For example, consider \( f(x) = x^3 \) on \( [-1,1] \). Here,

\[ f(-1) = (-1)^3 = -1, \quad f(1) = (1)^3 = 1. \]

If we take \( k = 0.5 \), IVT guarantees that there exists some \( c \in (-1,1) \) such that \( f(c) = 0.5 \). However, if we ask whether \( f(x) \) attains \( k = 2 \) within \( (-1,1) \), IVT does not apply, even though \( f(x) \) is continuous, because 2 does not lie between \( f(-1) = -1 \) and \( f(1) = 1 \). In this case, the function simply does not reach 2 in the given interval.

Thus, the Intermediate Value Theorem does not claim that a function attains any arbitrary value—it only applies when the value lies between \( f(a) \) and \( f(b) \).

Example

Let \( f(x) \) be a continuous function on \( [a, b] \). Show that the equation

\[ f(x) = \frac{f(a) + f(b)}{2} \]

has at least one solution in \( [a, b] \).

Solution:

Since \( f(x) \) is continuous on \( [a, b] \), the Intermediate Value Theorem (IVT) applies. The given equation asks for some \( c \in [a, b] \) such that

\[ f(c) = \frac{f(a) + f(b)}{2}. \]

Since arithmetic mean of two numbers always lies in the moddle of two numbers, clearly,

\[ f(a) \leq \frac{f(a) + f(b)}{2} \leq f(b). \]

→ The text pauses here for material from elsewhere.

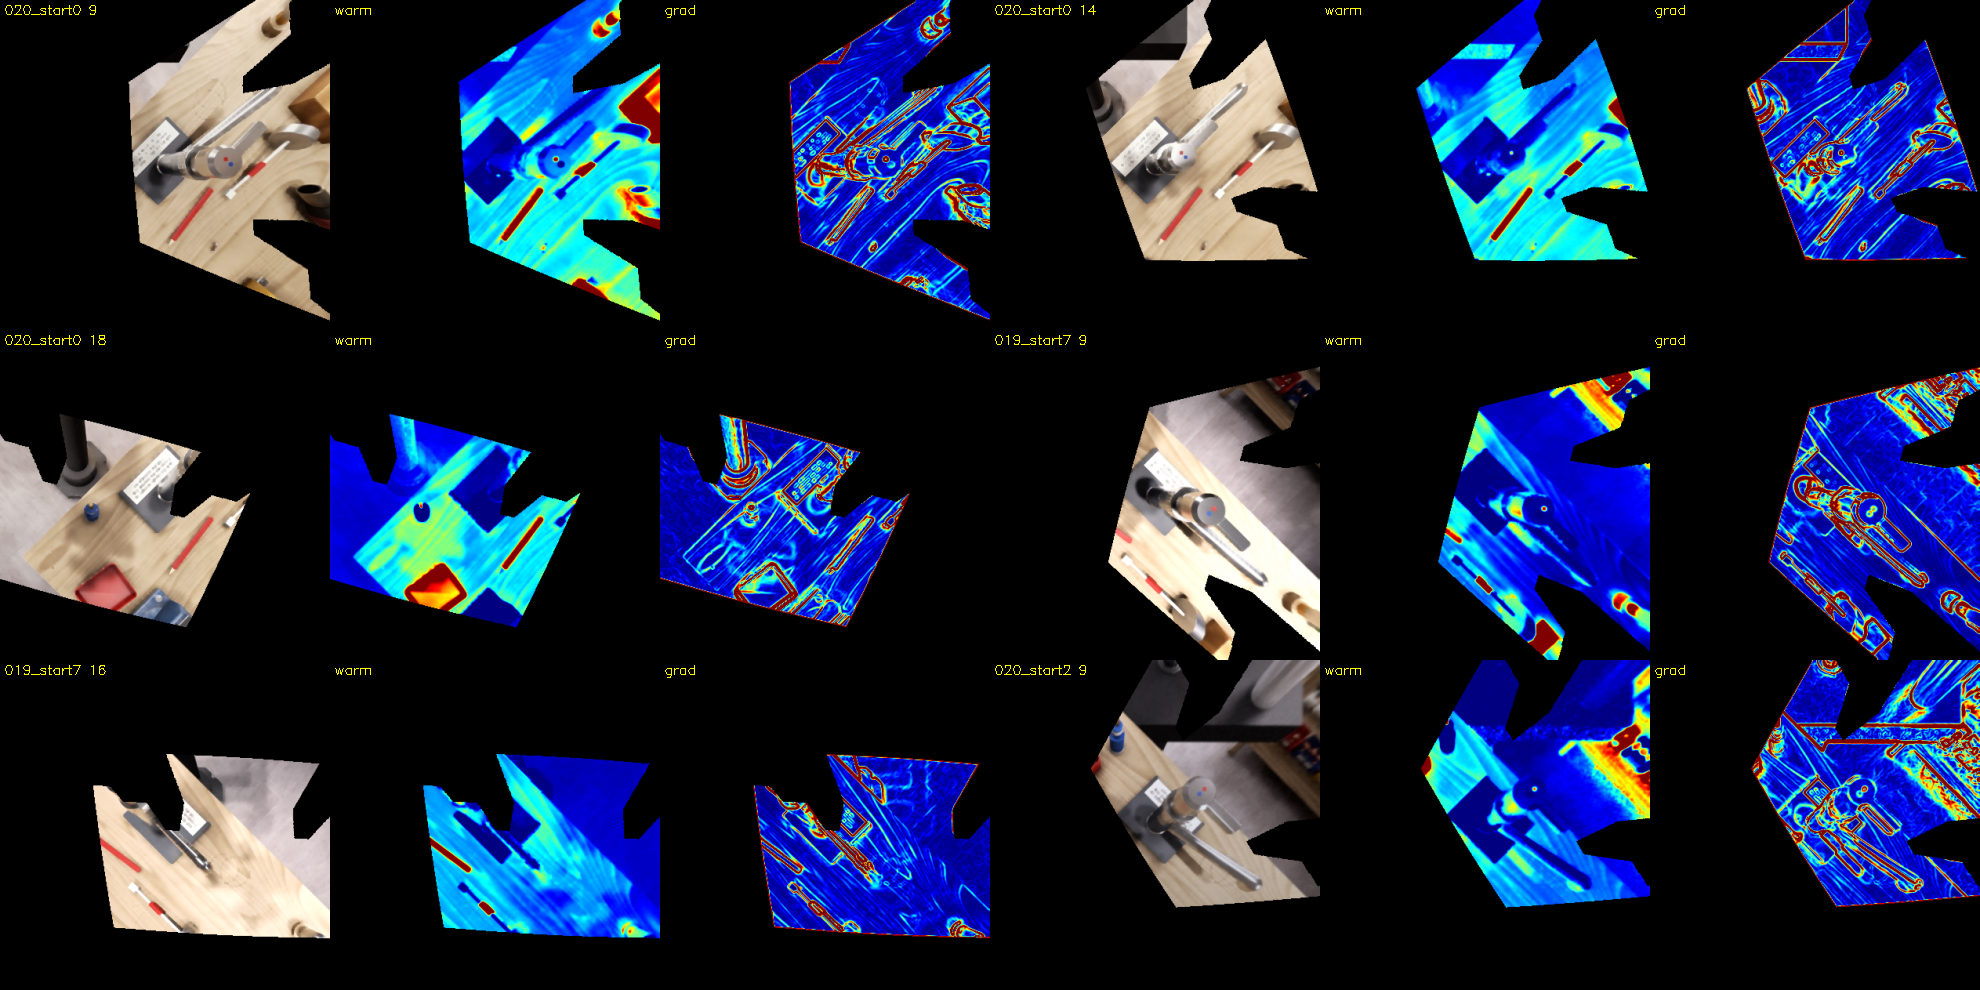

Since \( f(x) \) is continuous, by the Intermediate Value Theorem, \( f(x) \) must take every value between \( f(a) \) and \( f(b) \). In particular, it must take the value

\[ \frac{f(a) + f(b)}{2} \]

at least once in \( [a, b] \). Thus, there exists some \( c \in [a, b] \) such that

\[ f(c) = \frac{f(a) + f(b)}{2}. \]

This proves the existence of at least one solution.

Example

Let \( f(x) \) be a continuous function on \( [a, b] \). Show that the equation

\[ f(x) = \lambda f(b) + (1 - \lambda) f(a) \]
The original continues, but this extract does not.